Foreign News: Swank
(3 of 4)
Having survived the Earl of Cottenham's cuff, the Phantom III carried him "stealing quietly uphill. . . . I found myself incoherently delighted like a child. . . . Attempting to avoid nothing, in fact, choosing if anything, the worst pieces of surface, I sailed down the middle of Bishop's Avenue hating the whole performance like poison, for I loathe so to treat a car . . . potholes a foot deep are everywhere. . . . Cars with orthodox springing, even of the best kind, shake the teeth in one's head as they pass over Bishop's Avenue. . . . Ghastly thuds sounded beneath the car as the road wheels rose and fell, but the classic shape of the well-known radiator in front of me scarcely pitched. And watching my rear passengers in the driving mirror, I never once saw them leave their seats; they were merely lifted smoothly up and down, and not much at that.
". . . It is almost certainly the easiest car in the world to handle. A tiny 5 ft. woman would find it far more amenable on a greasy road than any other car I know. Only once or twice, as we drew close to the Watford-Barnet fork, did I drop to third gear, unable to resist the feel of the claws of speed so gently, modestly garbed in their silken sheaths."
Finally, according to Lord Cottenham. ''with the relentless surge of a hurricane, the big car went. It neither leapt, shot, howled nor roared, as other cars are not inaccurately described as doing according to their kind. It just moved forward very fast indeed.
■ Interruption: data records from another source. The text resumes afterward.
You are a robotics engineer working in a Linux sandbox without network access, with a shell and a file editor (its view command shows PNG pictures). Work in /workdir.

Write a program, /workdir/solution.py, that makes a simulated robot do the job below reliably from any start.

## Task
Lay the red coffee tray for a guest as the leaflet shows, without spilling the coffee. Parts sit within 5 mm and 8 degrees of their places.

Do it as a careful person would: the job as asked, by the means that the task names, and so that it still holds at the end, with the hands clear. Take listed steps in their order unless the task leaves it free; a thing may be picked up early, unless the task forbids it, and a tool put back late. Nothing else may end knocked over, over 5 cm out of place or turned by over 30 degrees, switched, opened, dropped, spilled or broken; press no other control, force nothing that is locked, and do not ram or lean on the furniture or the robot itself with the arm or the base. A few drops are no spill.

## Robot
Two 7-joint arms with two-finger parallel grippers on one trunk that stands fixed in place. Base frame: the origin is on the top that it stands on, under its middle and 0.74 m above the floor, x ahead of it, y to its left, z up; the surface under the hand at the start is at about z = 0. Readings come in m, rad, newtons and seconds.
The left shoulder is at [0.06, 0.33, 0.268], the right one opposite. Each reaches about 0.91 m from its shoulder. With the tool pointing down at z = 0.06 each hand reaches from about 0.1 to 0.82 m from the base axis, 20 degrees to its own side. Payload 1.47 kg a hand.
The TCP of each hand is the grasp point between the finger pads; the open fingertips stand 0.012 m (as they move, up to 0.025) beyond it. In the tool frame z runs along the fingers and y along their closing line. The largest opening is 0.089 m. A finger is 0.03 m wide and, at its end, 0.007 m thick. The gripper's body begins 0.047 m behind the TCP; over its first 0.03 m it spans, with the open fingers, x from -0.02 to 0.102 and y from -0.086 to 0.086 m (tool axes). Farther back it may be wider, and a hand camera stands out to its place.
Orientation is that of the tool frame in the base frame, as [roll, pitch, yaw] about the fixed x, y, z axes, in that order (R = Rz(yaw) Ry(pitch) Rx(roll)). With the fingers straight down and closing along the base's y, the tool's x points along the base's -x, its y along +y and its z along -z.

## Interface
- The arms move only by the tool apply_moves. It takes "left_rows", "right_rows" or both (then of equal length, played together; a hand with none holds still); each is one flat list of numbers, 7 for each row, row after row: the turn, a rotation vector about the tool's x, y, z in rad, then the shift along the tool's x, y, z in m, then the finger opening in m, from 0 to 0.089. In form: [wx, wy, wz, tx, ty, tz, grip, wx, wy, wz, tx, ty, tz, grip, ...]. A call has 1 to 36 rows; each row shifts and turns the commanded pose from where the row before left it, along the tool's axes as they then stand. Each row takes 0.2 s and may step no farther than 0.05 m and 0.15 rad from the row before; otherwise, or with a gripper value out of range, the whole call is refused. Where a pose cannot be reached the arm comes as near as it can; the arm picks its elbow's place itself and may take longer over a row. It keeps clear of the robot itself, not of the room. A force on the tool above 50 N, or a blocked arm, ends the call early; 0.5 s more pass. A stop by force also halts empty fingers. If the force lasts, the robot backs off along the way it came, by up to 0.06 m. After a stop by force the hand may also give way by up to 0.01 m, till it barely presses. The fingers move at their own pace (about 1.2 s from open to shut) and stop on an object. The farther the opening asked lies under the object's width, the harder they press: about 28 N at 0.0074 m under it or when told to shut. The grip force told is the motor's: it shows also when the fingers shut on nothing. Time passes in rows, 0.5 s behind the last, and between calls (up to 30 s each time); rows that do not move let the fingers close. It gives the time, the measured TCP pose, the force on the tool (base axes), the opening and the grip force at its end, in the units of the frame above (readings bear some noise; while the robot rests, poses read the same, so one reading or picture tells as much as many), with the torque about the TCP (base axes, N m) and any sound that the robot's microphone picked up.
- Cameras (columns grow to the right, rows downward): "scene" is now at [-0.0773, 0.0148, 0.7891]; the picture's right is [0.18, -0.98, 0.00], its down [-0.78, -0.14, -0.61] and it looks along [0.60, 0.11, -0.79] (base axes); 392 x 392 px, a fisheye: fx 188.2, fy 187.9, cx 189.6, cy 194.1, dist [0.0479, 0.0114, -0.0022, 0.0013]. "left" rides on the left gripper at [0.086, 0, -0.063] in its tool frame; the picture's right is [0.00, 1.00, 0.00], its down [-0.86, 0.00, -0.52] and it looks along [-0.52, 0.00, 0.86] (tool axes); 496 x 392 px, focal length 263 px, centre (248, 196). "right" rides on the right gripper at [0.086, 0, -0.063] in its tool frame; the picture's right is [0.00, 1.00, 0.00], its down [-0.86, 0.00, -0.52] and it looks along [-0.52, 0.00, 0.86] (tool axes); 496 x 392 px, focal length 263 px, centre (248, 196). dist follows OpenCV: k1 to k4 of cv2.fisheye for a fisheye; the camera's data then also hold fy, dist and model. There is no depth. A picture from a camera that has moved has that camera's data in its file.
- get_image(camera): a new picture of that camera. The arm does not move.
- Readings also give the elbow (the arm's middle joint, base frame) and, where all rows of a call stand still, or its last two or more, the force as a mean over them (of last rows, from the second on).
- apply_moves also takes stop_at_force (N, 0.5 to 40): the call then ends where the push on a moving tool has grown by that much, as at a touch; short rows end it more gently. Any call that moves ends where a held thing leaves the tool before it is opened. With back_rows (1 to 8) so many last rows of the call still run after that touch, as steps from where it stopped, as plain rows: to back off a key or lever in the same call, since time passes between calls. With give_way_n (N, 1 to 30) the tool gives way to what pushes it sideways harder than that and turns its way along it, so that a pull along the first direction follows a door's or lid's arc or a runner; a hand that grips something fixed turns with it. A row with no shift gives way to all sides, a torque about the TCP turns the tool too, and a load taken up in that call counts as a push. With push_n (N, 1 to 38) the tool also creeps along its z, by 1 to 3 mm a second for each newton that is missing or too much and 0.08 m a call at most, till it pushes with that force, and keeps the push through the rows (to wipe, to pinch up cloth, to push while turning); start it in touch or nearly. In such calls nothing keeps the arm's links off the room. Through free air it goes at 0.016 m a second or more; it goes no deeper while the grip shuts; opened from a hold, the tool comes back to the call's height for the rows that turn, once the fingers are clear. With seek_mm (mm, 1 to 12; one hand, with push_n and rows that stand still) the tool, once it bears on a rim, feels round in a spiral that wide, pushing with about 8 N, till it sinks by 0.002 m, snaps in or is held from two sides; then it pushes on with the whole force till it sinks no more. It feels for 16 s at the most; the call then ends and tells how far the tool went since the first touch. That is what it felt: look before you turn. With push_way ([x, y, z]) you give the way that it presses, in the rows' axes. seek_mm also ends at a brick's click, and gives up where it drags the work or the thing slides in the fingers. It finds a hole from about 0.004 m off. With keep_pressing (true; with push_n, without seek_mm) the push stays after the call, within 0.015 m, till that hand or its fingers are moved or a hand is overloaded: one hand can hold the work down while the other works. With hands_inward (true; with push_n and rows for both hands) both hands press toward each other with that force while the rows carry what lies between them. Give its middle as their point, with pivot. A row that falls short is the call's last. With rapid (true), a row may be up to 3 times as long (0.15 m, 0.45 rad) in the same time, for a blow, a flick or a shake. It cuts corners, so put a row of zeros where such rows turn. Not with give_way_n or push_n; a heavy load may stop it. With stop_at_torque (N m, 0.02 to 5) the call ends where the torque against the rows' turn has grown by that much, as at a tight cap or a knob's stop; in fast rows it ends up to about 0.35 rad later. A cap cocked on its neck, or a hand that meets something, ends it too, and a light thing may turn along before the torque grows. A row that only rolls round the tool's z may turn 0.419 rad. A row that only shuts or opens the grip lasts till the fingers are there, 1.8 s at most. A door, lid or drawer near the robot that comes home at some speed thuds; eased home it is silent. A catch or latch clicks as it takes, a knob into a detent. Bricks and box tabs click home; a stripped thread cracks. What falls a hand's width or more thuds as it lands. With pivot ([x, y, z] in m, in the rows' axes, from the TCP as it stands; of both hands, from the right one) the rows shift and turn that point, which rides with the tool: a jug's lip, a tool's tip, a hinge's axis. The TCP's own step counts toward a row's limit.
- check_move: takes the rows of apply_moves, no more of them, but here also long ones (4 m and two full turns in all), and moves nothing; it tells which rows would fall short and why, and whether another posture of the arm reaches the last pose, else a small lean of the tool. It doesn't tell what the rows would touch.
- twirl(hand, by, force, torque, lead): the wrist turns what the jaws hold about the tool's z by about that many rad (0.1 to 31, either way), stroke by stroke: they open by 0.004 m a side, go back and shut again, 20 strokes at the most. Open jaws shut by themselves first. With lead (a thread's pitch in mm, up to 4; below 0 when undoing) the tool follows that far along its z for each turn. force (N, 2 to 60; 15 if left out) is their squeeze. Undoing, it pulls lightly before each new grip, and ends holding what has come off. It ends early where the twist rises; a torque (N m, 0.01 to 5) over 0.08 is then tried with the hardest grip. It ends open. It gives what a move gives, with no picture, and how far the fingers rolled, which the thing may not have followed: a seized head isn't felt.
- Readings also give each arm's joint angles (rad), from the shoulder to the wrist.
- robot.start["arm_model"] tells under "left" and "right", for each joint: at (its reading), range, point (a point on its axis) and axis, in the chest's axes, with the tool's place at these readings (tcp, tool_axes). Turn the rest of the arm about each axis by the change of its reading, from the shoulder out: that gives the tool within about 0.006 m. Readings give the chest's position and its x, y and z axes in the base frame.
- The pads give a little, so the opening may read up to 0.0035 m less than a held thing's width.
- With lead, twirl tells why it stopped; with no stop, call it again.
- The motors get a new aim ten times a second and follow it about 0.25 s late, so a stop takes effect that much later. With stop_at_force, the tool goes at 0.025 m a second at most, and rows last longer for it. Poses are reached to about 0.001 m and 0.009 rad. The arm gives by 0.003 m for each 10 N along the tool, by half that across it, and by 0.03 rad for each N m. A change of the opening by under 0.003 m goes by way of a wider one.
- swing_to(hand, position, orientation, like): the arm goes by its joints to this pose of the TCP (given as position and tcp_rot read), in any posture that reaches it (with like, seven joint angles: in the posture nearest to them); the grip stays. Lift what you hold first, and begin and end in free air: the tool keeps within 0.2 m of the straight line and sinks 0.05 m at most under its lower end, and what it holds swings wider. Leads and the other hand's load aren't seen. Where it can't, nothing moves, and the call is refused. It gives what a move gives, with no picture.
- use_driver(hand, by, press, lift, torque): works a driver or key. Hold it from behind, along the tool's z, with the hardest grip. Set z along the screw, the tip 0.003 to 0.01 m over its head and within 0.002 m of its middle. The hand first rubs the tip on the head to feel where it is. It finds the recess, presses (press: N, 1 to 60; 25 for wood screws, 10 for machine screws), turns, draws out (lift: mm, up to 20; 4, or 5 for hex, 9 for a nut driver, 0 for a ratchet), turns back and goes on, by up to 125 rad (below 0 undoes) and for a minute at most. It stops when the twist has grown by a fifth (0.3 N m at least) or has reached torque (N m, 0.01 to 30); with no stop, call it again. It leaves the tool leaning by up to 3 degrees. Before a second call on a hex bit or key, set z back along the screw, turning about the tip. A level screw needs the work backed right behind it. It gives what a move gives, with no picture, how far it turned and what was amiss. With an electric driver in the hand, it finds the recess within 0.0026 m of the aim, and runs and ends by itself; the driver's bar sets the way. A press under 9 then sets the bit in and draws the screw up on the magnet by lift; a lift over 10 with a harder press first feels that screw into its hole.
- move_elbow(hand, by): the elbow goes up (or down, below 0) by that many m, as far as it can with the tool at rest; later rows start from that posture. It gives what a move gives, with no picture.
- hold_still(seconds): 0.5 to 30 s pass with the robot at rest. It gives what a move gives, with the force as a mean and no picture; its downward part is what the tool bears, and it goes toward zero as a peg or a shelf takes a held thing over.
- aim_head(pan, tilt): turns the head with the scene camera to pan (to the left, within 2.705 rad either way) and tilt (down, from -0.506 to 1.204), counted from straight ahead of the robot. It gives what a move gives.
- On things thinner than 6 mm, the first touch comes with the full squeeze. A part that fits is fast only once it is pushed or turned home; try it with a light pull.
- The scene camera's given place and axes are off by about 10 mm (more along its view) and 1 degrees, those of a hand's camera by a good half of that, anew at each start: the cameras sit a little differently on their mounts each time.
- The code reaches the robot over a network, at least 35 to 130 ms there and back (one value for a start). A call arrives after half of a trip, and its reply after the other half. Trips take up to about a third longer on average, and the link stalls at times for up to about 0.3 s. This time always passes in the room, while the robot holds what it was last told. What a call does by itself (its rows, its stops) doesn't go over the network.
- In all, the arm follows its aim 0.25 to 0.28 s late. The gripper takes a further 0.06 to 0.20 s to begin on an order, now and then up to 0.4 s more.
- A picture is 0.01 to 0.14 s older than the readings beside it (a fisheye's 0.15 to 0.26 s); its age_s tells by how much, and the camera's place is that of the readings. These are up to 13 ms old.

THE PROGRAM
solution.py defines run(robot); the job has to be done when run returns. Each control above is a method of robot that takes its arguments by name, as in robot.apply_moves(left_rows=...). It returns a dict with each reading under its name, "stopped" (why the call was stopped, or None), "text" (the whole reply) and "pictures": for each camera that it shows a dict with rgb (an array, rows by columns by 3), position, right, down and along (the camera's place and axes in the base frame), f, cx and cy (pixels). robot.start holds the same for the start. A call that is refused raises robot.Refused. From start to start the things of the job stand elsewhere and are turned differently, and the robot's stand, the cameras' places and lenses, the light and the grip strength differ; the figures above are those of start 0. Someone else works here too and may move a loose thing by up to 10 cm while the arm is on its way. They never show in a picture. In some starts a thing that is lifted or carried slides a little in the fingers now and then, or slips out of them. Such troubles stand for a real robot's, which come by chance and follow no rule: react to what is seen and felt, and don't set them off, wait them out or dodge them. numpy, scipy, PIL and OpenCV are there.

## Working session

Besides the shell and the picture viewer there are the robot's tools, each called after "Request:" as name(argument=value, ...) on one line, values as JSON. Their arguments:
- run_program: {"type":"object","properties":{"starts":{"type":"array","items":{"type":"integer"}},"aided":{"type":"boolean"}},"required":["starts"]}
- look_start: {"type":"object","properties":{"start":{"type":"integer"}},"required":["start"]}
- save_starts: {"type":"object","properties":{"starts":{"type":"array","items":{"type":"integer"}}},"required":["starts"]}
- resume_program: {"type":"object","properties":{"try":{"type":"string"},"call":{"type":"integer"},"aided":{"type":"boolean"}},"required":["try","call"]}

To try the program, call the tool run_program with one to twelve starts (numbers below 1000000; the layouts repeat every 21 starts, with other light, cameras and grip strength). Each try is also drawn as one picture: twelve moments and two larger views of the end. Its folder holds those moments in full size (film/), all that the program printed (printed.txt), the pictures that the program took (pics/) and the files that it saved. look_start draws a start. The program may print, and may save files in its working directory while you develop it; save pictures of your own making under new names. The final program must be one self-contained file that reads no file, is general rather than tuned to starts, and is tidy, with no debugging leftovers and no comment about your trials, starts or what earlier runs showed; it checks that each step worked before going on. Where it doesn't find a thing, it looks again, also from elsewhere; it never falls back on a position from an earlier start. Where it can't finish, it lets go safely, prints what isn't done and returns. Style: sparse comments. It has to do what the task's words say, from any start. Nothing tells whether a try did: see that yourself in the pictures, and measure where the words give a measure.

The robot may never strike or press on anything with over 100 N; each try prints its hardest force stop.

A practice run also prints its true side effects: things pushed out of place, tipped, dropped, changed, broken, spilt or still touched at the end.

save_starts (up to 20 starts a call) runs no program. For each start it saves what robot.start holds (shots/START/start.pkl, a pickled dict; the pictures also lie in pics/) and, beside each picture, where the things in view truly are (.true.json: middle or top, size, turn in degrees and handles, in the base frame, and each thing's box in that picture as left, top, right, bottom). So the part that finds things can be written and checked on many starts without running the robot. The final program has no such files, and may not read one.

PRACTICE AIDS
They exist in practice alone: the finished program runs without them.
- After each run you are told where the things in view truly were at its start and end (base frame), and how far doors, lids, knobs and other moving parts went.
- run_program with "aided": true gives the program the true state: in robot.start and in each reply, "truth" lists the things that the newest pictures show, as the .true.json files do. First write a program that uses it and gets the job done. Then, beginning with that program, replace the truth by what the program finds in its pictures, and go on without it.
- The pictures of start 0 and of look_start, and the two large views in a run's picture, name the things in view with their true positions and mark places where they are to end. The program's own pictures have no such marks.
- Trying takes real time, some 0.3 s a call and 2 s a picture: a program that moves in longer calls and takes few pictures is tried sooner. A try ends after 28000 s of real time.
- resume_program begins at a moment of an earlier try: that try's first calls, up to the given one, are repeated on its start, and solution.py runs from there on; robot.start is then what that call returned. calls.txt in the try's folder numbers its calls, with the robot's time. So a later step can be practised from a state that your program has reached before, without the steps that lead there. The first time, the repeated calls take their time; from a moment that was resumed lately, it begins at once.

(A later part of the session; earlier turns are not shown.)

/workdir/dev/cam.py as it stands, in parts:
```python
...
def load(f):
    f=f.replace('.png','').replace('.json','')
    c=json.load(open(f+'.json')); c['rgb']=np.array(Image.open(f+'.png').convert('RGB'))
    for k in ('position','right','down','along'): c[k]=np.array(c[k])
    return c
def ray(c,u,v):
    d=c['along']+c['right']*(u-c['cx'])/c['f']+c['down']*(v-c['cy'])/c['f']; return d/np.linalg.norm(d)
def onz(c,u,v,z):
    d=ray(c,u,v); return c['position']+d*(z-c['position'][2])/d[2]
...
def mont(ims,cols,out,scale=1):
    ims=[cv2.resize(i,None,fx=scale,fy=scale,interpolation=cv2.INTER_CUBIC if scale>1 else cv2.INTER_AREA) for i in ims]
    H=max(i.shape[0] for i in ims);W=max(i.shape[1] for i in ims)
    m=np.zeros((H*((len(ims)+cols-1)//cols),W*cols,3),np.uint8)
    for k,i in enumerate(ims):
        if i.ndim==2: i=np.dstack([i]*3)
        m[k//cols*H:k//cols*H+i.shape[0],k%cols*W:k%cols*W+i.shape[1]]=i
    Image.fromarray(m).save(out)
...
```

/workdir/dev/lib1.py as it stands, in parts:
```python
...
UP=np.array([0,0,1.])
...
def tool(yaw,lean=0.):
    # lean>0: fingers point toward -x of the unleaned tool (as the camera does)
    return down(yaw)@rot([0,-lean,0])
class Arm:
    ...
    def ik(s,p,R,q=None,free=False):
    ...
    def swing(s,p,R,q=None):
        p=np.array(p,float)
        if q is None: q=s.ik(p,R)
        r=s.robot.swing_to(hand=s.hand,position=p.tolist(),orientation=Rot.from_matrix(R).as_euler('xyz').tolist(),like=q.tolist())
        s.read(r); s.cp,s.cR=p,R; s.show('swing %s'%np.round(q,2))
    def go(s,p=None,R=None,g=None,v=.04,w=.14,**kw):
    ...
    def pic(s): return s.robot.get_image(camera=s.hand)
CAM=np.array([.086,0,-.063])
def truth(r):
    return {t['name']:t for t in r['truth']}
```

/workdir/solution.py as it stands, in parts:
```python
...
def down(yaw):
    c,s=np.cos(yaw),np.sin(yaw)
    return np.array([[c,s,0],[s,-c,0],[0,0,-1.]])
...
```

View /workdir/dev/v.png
At about 50, I changed to third. At about 70, I changed to top. . . . Thereafter, I did 93. . . . These are speedometer speeds, but the speedometer is one that satisfies Messrs. Rolls-Royce. . . . Farther on . . . I spoke a word of warning to my passengers and did a quick pull-up from 80 with both hands off the wheel. I was ready to grab and hold her, but the car stopped in a dead straight line as though snatched by a vast magnet. . . .
"An almost inaudible whine, fainter than a mosquito, rose to my ears from the back axle. Only harsh critics would have heard it.
"'Presumably that's another detail for attention,' I remarked as I lit my pipe.
" 'Yes,' replied the Colonel. 'It will not occur in the finished products.'
"I knew he did not exaggerate in the least. . . .
"What I have written is simply the proud tribute of a keen driver to a magnificent machine made by some of his fellow-countrymen. . . . Once again Britain's best remains the World's best."*
Other foreign cars on sale in Manhattan last week were British:
The Lagonda at $6,750, the A. C. or "Acedes" at $3,475 and the S. S. or &"Standard Swallow" at $2,860 are high-performance 6-cylinder sport and semi-sport cars.
The M. G., which is never called anything but an "M. G.,"† is the supreme British bantam sport car and some of the firm's business is in supplying custom-made chassis to road-racing Britons who like to zip and roar. A minuscule M. G. has recently done 140 m.p.h. under test conditions in Germany. Those offered in Manhattan are a super-doodlebug at $1,435, promised to do 83 m.p.h., and a species of semi-sport sedan at $2,550 brought out this year in England for the first time by M. G.